Crítica | Amor à Tarde
cenas de uma quase infidelidade
Em obra prima, Rohmer faz um de seus filmes mais visionários
Não tinha como Rohmer saber que Bergman e Kubrick fariam filmes que parecem mais um prelúdio combinado de Amor à Tarde (1972) do que uma continuação lógica no cânone Hitchcock / Antonioni. Mesmo tendo sido lançado antes de Cenas de um Casamento (1974) e De Olhos Bem Fechados (1999), o filme parece uma resposta às fugas protagonizadas pelos protagonistas desses dois, uma antítese que completa da melhor forma possível sua série de contos morais.
E não que Rohmer seja um fã da instituição casamento (apesar de que é bem mais romântico fiel do que sua reputação sugere), mas filmes como esse e Minha Noite com Ela mais flertam do que concretizam, mais teorizam do que praticam a tal infidelidade que, na cabeça complicada de seus protagonistas homens, de nada afetaria de verdade seus relacionamentos que não a dimensão moral presente entre dois seres e um contrato de monogamia.
Aqui, especificamente, ele começa com Hitchock: o cara passa as tardes num café observando mulheres e imaginando como são, idealizando encontros e abastecendo seu ego com a própria imaginação - o brilhante Na Cidade de Sylvia, de 2007, é o filme todo assim. Ali, Rohmer cria uma dialética excepcional entre a narração do Frédéric, entre o cansado e o fascinado, e suas visões pela janela: a câmera fazendo pans de um lado pro outro enquanto ele ressignifica as imagens das mulheres que passam. Cinema no seu estado mais puro.
Difícil até de apontar qual o filme mais Hitchockiano do Rohmer entre esse e A Mulher do Aviador, mas se aquele trabalha mais em uma sugestão final que ressignifica tudo, esse parte de um ponto mais direto, mesmo que fuja bastante dele depois.
A partir da segunda metade, ele acaba enveredando pra Antonioni (especialmente A Noite), mesmo que tenha uma preocupação muito maior nas pessoas que na atmosfera - é o Rohmer, afinal de contas. Dos nove filmes que vi dele (até agora), esse é o menos lateral: o escritório é visto como um corredor imaginário, estreito; o apartamento, o provador, as lojas de roupas, todos os cenários são apertados, como que empurrando os personagens pro fundo da imagem e pra cima uns dos outros.

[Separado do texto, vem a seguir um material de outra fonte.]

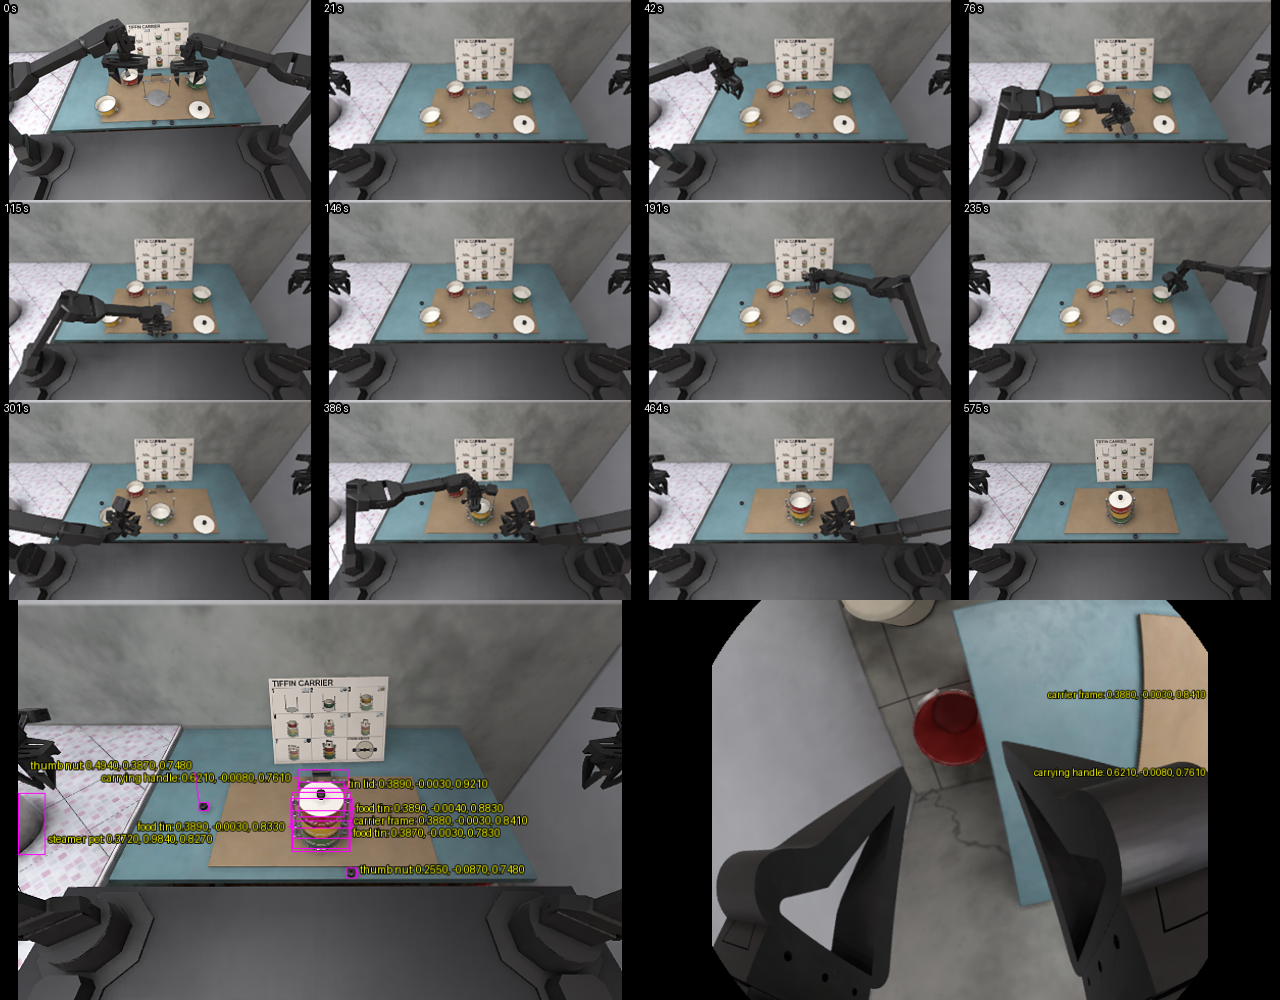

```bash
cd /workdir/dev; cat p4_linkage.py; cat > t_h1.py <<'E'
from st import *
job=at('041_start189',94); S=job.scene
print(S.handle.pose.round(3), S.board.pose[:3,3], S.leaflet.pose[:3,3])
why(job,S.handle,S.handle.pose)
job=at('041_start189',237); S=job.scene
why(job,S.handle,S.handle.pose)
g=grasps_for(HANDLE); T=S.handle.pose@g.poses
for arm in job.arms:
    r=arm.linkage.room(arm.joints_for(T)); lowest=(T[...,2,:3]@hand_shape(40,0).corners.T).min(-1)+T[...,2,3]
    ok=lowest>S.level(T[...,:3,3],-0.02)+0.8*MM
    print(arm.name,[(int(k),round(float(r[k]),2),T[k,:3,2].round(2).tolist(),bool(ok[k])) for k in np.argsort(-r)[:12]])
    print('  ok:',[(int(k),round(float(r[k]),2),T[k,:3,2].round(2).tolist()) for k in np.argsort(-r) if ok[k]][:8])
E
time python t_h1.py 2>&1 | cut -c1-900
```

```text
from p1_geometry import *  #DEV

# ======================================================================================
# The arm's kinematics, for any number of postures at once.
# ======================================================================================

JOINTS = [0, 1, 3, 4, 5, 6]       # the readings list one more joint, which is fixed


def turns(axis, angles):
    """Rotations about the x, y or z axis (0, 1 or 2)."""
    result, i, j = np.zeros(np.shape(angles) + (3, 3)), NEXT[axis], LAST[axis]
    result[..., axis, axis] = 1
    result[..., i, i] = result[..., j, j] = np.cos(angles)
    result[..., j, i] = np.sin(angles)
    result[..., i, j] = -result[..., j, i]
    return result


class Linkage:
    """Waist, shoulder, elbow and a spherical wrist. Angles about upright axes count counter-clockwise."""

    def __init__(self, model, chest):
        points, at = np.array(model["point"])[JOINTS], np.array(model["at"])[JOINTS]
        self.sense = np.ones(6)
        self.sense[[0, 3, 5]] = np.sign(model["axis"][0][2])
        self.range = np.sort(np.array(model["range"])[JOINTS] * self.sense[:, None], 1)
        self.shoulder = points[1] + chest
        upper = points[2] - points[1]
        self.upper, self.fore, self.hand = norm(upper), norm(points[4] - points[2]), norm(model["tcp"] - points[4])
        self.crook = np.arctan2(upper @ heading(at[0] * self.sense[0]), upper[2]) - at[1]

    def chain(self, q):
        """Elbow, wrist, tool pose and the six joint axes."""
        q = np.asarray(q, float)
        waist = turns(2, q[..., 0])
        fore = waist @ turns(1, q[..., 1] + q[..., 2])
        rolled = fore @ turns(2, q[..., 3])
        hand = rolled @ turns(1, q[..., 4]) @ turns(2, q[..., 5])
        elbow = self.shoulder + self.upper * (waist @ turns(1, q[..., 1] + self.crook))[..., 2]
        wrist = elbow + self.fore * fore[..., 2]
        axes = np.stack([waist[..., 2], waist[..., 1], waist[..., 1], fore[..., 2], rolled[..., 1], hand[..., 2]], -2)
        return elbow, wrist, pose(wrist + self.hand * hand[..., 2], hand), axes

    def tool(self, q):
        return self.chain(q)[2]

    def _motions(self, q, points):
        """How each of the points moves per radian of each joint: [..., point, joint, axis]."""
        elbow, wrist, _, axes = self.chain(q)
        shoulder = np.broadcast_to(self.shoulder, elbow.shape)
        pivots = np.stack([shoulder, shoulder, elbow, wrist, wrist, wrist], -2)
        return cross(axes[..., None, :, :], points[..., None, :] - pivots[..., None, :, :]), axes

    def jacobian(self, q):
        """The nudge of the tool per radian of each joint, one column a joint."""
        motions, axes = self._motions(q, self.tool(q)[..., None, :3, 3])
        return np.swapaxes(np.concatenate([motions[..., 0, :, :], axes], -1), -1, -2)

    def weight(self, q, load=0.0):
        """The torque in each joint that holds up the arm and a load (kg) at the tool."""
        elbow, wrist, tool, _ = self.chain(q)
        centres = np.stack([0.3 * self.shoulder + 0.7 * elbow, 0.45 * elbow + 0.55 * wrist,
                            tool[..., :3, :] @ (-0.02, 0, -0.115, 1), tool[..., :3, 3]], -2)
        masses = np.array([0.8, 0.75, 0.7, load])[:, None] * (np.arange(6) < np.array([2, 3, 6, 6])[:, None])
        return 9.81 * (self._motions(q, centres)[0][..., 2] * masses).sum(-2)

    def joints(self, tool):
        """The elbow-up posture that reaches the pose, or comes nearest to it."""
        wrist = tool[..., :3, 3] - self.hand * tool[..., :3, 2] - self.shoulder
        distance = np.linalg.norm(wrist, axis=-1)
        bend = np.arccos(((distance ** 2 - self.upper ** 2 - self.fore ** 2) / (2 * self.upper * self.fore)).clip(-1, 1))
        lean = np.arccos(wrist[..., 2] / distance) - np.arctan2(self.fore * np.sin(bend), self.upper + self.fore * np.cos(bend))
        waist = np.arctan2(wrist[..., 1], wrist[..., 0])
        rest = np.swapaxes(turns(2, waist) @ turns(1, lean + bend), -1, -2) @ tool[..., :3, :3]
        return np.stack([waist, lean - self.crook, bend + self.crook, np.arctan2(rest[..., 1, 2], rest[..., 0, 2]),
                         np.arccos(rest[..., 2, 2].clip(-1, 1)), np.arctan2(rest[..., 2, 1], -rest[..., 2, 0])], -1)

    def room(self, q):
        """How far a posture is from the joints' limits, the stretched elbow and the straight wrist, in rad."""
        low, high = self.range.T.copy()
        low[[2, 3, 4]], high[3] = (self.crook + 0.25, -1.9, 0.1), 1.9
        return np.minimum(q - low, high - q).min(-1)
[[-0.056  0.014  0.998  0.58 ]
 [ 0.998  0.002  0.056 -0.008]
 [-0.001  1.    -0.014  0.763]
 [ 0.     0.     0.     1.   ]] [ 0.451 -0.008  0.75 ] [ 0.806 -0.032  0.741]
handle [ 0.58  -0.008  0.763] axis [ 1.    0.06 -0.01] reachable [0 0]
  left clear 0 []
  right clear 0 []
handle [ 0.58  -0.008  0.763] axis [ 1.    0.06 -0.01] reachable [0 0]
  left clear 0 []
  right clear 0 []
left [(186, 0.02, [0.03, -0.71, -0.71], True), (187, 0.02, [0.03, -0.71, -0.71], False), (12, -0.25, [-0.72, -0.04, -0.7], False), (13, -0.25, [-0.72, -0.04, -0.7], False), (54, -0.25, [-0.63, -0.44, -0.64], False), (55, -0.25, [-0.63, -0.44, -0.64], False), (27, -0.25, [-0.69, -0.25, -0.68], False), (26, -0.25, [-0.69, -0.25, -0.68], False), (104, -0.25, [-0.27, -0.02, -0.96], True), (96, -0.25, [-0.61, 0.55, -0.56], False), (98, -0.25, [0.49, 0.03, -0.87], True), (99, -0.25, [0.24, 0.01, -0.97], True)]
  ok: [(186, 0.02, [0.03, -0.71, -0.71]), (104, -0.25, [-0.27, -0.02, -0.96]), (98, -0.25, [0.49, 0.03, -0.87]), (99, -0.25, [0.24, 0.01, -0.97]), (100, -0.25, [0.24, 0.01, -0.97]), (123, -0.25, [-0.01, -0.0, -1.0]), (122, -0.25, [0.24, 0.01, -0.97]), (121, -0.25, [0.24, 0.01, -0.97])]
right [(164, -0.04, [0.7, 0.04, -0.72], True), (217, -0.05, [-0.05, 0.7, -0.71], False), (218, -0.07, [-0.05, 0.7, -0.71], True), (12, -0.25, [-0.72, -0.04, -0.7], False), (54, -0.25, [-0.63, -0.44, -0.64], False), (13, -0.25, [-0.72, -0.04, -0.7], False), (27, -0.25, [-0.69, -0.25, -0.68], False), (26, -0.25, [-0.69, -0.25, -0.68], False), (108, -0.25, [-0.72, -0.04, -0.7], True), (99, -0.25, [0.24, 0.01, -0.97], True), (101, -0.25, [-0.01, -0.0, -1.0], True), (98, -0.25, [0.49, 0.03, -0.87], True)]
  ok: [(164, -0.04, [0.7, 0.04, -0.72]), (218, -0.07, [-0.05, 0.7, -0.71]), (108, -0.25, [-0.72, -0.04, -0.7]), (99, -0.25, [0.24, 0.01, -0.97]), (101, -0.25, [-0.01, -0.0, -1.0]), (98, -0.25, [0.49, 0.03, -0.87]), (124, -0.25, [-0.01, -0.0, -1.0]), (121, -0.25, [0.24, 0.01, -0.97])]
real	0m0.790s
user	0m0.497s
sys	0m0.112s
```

Diferente de outros dele, a natureza meio que nem importa tanto, somos sempre sufocados para junto das vontades e desejos dos personagens enquanto a urbanização ao redor oprime e espreme.
Assim, os pequenos gestos que o Rohmer tanto gosta ganham peso ainda maior. Os beijos no canto de boca, os olhares de cansaço, os toques inevitáveis que duram mais tempo do que deviam. Se em algo como O Raio Verde a desolação vem da solidão, aqui vem justamente do excesso de contato, de uma prisão moral que impede o homem de ser Homem, e transforma a mulher em Mulher, um ser superior em todos os sentidos e que se torna idealizado justamente quando inatingível.
Por isso os minutos finais são dos melhores da filmografia dele, uma recusa aos próprios impulsos que acaba em um momento de tanto amor que chega a doer - nos personagens e em nós. Alguns teorizam sobre aquele pan pra janela, a câmera voltando a procurar algo, mas embora possam existir infinitas interpretações (e umas duas mais concretas), pra mim é só um momento que justifica que poucos diretores fazem mais Cinema que Éric Rohmer.
Para quem dizia que todo filme é um documento de sua época, os melhores do cara eram bem atemporais. Podiam até captar a sensação de contemporaneidade com as especificidades francesas da época, mas eram em suma sobre as relações humanas que, como esses filmes mostram, não mudaram tanto.